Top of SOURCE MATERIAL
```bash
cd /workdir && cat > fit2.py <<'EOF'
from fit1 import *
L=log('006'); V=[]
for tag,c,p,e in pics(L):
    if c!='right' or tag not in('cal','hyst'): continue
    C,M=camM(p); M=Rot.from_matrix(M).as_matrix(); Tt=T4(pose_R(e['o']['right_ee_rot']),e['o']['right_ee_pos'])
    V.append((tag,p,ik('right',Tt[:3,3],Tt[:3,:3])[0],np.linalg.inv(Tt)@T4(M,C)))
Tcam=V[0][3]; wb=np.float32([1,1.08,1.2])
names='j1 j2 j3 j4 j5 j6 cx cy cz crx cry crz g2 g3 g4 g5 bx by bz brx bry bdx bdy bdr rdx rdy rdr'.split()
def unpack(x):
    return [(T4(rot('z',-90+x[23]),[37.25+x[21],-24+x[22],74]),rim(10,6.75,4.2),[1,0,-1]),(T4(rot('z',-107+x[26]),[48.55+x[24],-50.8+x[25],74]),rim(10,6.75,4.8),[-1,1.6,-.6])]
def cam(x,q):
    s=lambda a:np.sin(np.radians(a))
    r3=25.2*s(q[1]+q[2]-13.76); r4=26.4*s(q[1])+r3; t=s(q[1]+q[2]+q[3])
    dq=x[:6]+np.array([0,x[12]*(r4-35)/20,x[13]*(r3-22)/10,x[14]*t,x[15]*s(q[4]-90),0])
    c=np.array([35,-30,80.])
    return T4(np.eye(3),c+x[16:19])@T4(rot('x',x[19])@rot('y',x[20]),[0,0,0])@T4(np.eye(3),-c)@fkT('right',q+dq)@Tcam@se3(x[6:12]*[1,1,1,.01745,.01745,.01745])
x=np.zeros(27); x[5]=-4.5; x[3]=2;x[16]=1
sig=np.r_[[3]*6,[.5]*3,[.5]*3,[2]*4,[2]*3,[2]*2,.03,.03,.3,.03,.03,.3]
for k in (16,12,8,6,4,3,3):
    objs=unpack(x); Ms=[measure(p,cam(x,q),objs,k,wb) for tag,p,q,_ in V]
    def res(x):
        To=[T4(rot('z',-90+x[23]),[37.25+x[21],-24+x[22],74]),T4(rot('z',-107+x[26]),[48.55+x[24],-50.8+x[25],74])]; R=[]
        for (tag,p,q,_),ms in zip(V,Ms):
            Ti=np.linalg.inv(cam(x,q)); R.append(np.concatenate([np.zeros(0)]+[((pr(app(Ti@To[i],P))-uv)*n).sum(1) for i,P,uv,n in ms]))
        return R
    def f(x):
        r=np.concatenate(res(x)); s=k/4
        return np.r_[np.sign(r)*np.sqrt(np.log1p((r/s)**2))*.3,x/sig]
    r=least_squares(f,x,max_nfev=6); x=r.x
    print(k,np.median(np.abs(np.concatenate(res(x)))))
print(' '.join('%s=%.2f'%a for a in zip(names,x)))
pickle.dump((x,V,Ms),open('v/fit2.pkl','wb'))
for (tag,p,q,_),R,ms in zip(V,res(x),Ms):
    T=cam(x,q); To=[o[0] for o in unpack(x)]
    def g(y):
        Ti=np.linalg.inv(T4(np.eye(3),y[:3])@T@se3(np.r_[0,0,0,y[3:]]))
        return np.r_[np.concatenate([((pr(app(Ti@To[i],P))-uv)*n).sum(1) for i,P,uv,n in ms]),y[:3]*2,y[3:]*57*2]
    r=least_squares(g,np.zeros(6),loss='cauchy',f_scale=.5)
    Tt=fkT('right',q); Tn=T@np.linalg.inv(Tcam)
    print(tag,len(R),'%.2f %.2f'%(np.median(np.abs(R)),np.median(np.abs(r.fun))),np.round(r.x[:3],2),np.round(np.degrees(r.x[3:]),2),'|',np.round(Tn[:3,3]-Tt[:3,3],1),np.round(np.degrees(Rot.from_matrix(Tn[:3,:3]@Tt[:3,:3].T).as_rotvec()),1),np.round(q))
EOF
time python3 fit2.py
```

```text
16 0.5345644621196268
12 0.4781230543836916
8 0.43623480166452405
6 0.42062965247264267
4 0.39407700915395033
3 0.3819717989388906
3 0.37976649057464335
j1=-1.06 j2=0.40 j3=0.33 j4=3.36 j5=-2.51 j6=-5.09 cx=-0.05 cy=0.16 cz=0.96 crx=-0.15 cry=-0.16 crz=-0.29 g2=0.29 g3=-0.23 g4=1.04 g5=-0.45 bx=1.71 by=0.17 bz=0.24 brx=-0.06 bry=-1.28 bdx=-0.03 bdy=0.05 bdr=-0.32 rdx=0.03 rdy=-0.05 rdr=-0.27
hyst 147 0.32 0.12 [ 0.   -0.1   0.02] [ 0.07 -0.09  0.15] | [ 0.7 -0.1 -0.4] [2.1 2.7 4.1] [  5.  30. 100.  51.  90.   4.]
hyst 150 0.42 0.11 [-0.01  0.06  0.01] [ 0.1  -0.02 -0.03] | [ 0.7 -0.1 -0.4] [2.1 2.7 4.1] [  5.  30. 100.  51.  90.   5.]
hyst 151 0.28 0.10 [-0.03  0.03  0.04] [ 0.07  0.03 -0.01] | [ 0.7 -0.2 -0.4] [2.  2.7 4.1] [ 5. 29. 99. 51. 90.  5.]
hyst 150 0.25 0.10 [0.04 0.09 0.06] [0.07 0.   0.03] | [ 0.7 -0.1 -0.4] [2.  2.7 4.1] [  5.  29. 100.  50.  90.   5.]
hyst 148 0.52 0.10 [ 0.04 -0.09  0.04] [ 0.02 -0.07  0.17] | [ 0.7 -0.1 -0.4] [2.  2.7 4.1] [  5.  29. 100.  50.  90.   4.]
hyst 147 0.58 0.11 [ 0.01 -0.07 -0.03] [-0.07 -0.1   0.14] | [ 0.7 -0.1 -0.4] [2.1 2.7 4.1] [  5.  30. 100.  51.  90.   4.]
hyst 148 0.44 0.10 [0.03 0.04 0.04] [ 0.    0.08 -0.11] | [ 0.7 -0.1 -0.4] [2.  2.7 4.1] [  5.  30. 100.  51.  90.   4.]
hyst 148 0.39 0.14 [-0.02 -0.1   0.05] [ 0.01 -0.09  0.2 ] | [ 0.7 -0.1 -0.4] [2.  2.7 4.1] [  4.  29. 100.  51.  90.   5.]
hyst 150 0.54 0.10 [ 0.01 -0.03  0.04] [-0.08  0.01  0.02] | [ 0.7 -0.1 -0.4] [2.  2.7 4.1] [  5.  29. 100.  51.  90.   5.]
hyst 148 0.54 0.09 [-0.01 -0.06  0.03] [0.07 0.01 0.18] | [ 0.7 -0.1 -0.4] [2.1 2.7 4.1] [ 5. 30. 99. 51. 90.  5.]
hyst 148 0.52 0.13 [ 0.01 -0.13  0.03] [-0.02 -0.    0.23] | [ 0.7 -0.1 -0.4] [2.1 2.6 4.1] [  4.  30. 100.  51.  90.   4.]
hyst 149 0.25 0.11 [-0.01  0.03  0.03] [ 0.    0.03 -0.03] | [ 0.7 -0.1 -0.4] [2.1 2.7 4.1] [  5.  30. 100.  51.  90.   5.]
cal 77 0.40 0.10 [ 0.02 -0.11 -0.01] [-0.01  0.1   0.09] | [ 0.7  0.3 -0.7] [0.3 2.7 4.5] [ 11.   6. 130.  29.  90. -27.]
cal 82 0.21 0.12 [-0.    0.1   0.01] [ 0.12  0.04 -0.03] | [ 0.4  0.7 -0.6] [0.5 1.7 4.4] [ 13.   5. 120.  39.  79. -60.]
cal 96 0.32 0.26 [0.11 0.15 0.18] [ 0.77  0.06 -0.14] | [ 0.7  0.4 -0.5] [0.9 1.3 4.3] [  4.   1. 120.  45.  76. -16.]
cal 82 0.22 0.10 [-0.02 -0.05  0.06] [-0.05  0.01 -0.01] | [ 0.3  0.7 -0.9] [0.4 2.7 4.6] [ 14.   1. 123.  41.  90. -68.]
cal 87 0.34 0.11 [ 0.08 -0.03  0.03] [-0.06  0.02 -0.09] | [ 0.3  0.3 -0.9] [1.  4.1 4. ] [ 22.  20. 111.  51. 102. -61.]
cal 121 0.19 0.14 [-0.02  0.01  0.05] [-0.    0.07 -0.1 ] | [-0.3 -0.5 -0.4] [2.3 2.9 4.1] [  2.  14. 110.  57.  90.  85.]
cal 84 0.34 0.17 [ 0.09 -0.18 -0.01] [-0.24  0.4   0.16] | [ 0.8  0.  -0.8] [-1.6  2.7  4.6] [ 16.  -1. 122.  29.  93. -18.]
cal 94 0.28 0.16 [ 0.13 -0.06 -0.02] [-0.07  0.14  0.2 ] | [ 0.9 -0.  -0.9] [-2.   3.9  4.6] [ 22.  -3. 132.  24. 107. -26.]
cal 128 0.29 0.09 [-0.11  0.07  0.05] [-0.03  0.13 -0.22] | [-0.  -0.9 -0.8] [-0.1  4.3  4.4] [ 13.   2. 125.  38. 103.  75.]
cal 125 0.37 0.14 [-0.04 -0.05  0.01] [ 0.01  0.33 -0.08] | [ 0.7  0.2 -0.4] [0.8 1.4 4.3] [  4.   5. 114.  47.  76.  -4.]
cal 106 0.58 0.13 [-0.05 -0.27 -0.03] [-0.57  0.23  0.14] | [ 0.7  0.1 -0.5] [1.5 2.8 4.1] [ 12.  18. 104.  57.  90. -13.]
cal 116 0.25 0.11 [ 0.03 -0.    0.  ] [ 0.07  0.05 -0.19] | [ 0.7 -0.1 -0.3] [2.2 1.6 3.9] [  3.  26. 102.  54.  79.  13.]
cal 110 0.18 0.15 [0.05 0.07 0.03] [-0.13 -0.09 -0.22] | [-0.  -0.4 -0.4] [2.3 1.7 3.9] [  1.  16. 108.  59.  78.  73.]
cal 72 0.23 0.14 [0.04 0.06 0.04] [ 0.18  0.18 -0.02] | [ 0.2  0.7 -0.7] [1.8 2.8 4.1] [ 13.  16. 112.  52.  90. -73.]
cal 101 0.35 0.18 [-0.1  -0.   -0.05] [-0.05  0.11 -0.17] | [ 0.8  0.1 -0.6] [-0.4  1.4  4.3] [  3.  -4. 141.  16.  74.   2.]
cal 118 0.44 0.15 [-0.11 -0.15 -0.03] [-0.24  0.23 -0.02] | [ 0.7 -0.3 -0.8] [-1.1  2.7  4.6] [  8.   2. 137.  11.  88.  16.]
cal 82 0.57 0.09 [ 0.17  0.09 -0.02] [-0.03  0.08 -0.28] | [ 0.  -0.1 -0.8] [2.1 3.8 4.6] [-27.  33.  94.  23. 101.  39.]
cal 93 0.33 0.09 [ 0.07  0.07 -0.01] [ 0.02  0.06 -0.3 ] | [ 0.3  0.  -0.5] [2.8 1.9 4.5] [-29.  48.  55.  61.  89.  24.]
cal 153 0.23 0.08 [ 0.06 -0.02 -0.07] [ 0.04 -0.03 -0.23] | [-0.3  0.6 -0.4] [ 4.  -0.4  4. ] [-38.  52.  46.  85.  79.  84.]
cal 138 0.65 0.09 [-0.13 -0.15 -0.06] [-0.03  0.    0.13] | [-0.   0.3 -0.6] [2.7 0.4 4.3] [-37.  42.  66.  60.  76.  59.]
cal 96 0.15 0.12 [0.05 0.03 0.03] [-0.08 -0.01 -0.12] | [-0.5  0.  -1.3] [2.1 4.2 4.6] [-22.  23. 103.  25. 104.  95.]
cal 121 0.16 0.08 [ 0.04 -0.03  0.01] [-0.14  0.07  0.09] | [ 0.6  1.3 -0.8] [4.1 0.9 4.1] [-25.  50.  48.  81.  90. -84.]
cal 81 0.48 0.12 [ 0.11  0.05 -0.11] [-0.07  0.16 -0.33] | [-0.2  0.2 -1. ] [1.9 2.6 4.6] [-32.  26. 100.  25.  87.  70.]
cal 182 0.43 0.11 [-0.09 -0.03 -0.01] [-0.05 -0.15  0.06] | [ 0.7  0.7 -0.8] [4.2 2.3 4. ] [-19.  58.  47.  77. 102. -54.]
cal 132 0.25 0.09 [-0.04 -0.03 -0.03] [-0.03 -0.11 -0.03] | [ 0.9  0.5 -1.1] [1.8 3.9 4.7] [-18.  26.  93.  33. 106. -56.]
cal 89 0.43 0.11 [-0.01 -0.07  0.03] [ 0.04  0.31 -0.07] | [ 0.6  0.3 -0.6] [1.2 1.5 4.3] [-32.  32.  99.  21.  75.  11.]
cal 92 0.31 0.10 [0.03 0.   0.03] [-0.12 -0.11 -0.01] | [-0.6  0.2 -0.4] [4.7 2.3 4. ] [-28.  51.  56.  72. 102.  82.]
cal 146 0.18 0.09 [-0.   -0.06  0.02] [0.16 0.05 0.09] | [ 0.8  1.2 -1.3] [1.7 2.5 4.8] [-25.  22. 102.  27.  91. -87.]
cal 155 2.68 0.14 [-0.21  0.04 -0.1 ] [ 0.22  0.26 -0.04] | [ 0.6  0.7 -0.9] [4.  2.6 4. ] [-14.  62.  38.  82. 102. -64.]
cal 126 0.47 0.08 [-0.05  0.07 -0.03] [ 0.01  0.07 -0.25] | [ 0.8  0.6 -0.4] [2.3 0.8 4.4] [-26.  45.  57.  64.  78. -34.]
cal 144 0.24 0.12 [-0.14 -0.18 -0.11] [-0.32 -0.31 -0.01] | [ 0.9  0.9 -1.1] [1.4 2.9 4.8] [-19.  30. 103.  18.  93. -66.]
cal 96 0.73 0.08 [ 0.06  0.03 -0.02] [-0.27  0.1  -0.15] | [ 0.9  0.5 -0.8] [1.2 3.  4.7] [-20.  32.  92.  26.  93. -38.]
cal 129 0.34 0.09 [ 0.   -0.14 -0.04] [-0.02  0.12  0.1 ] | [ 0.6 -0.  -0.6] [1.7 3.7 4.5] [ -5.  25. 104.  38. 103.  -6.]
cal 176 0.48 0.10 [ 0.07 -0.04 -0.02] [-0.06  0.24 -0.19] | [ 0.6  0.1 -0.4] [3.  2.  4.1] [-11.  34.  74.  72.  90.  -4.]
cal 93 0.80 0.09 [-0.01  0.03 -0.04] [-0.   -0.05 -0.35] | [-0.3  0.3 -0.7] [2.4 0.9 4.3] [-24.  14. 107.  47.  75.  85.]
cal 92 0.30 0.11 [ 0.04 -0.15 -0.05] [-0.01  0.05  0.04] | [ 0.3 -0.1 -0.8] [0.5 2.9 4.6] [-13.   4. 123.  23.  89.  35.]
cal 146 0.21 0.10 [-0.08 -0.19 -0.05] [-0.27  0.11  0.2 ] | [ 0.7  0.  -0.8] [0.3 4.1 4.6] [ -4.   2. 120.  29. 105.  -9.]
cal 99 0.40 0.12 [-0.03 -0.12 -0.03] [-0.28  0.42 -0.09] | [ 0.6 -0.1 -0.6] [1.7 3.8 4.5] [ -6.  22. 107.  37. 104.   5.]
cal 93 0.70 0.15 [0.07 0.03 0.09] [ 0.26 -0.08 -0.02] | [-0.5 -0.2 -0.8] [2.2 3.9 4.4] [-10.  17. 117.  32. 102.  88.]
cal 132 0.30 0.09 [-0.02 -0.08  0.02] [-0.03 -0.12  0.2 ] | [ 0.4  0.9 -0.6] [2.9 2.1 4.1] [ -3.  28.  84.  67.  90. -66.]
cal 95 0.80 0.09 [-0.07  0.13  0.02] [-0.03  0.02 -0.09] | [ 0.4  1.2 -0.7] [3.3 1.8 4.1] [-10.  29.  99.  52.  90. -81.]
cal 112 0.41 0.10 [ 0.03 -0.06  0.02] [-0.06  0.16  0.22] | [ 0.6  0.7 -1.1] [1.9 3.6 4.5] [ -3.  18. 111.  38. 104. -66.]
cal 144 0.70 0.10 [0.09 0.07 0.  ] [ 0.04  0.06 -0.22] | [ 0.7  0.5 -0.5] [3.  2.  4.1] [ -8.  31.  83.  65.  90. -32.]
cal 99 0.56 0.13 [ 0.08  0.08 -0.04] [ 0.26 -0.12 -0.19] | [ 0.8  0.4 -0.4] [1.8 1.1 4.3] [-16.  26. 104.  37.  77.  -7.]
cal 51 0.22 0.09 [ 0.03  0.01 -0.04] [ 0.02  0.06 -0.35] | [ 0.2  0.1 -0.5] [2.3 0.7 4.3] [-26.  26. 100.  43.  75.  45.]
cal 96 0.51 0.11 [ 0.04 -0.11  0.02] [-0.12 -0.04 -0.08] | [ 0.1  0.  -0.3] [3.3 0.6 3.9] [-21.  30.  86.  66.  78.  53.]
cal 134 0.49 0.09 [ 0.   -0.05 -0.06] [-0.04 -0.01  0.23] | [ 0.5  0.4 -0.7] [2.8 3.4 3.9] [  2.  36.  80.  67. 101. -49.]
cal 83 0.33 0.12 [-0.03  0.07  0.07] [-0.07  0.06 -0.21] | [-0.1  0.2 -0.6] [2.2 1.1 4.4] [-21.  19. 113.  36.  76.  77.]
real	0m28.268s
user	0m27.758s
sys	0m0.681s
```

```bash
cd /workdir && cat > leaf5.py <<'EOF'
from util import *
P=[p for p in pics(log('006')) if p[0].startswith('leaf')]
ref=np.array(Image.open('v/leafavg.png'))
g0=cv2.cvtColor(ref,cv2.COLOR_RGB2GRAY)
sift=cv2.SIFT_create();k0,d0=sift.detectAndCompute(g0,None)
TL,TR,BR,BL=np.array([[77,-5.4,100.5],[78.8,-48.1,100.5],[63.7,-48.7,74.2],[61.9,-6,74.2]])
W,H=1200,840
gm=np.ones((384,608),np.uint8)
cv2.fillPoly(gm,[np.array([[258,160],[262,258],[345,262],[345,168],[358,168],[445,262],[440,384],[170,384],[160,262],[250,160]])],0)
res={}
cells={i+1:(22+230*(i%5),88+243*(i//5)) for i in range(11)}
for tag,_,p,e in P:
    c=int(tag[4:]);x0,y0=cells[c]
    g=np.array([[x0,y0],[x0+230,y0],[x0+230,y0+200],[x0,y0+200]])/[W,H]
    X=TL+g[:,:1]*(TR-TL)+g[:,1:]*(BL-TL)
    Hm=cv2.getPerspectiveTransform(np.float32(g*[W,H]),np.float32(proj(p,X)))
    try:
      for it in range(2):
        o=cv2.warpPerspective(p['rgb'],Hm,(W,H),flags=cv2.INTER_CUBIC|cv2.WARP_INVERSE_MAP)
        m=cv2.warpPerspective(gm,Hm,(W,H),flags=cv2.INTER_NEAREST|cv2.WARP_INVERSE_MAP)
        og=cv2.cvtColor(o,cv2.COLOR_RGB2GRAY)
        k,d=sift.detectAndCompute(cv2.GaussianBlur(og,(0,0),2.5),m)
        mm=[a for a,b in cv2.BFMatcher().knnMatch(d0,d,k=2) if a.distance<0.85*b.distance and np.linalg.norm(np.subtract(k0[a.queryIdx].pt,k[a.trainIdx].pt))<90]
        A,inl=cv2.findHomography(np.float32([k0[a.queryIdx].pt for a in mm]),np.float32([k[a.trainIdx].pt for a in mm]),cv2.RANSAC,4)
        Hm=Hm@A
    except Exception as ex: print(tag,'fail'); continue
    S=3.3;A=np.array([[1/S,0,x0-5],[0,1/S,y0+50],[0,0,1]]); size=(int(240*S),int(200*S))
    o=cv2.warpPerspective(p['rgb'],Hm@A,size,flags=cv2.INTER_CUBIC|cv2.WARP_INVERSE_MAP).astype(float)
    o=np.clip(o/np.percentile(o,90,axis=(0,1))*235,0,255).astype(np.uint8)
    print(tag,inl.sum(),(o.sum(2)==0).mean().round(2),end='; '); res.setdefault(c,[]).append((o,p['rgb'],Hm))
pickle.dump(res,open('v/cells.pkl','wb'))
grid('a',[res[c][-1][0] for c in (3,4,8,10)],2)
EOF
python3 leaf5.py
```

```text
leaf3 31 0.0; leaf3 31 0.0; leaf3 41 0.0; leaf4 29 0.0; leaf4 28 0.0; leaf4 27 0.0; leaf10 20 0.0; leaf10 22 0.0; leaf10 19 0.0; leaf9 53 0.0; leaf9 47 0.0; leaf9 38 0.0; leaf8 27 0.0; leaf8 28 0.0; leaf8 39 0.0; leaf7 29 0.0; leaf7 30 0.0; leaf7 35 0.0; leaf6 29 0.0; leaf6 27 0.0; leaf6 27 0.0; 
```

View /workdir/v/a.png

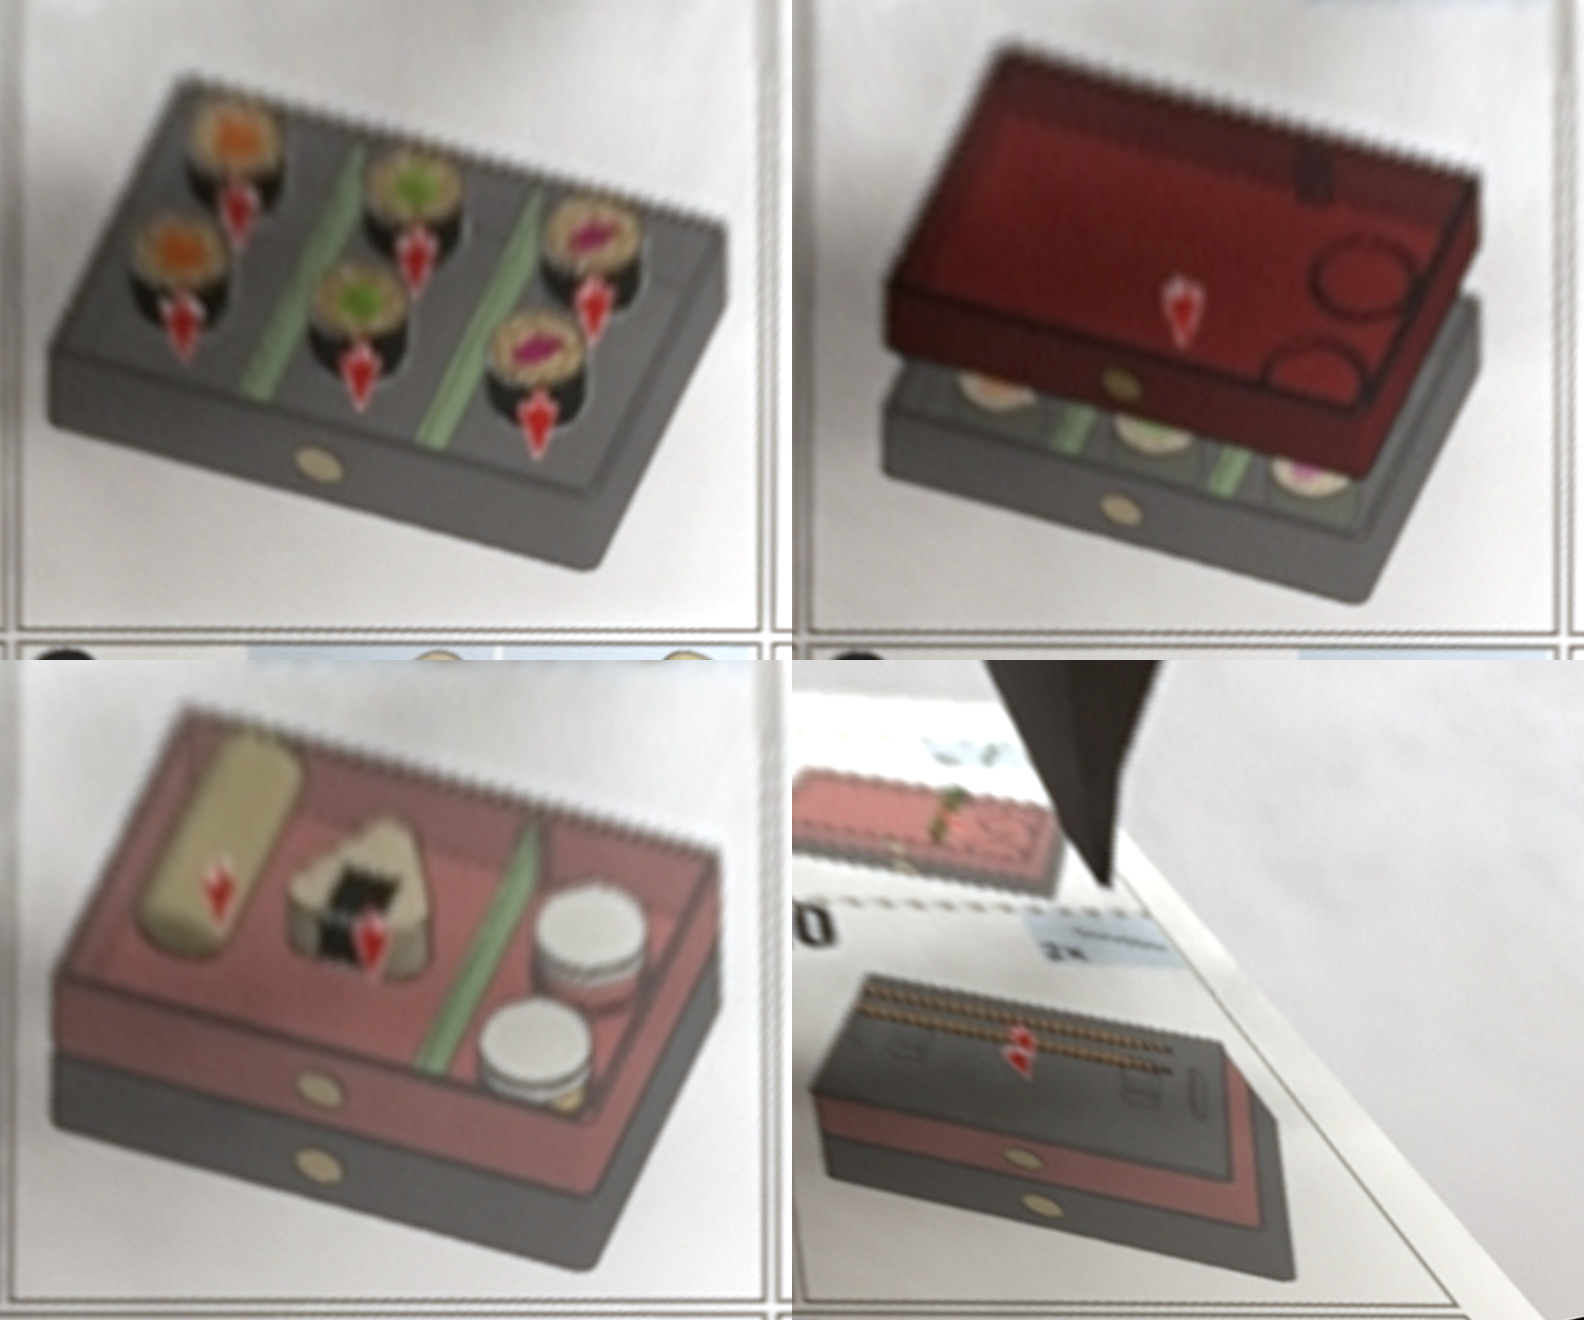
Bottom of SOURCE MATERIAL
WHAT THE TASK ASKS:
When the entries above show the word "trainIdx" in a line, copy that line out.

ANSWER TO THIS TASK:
        mm=[a for a,b in cv2.BFMatcher().knnMatch(d0,d,k=2) if a.distance<0.85*b.distance and np.linalg.norm(np.subtract(k0[a.queryIdx].pt,k[a.trainIdx].pt))<90]
        A,inl=cv2.findHomography(np.float32([k0[a.queryIdx].pt for a in mm]),np.float32([k[a.trainIdx].pt for a in mm]),cv2.RANSAC,4)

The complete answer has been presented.